しかし、認可市場から退出しても完全に姿を消すわけではない。2026年4月には、捜査当局が総取扱額9,700万ユーロの違法オンラインカジノネットワークを摘発した。このネットワークはライセンス取り消し後も営業を続けていた。
モルドバが記録を更新
モルドバは、国家独占と市場の急成長が両立し得ることを示している。国家が自らの商品へ投資する能力を持っていれば、それは可能だ。市場は5年間で約40倍、3,870%成長し、今回の調査対象11か国で最高の伸び率を記録した。国営宝くじ事業者Loteria NaționalăはCEBの68%を占め、上位3ブランドでは91%に達している。急成長と高い市場集中度が同時に実現している例は珍しい。

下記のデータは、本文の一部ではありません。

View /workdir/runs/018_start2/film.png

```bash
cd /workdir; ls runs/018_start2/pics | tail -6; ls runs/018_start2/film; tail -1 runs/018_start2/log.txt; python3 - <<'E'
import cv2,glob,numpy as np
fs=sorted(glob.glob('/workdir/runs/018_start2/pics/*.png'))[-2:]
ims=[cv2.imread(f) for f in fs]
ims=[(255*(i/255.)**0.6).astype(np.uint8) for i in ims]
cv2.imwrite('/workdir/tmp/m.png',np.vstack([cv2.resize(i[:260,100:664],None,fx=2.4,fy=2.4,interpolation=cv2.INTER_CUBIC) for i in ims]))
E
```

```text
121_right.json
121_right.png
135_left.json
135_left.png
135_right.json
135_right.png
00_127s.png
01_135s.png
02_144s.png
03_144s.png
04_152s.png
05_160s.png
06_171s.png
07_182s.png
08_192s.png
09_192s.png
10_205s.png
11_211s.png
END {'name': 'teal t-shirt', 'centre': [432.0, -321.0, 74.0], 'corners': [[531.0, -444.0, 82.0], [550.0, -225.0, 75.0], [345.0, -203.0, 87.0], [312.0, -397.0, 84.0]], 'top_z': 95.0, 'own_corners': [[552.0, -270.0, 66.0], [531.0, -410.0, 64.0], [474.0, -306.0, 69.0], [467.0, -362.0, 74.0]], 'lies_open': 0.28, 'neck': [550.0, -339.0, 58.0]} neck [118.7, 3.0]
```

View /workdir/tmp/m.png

これと似た構造はベラルーシ(BET.ERAが67.2%)やカザフスタン(OlimpBetが56.9%)でも見られる。3市場に共通するのは、市場の安定性が単一事業者に大きく依存している点である。
レポートの主要ポイント
今回の調査から、「旧ソ連型ギャンブル市場」という共通モデルは存在しないことが明らかになった。これは統計上の偶然ではなく、共通の歴史を持つ国々が近年それぞれ異なる規制政策を採用してきた結果である。
地域の特徴を最もよく示すポイントは次の3点だ。
- ロシアは市場規模でウクライナの4.8倍を誇る一方、収益の43%が無認可ブランドへ流れる地域最大のオフショア依存市場でもある。市場規模と合法化の進展は必ずしも一致しない。
- モルドバは5年間で約40倍という成長率と、上位ブランドが68~91%を占める高い市場集中度の双方で記録を更新した。急成長と高集中は両立可能であることを示している。
- そして市場の両極を象徴するのが2つのブランドである。地域最大のオフショア事業者1winの年間収益はBlask推計で約9億900万ドル、一方、最大の認可事業者であるブックメーカーFonbetは約19億ドルの収益を上げている。
この記事は2026年7月6日にSiGMA Newsロシア版で初めて掲載された。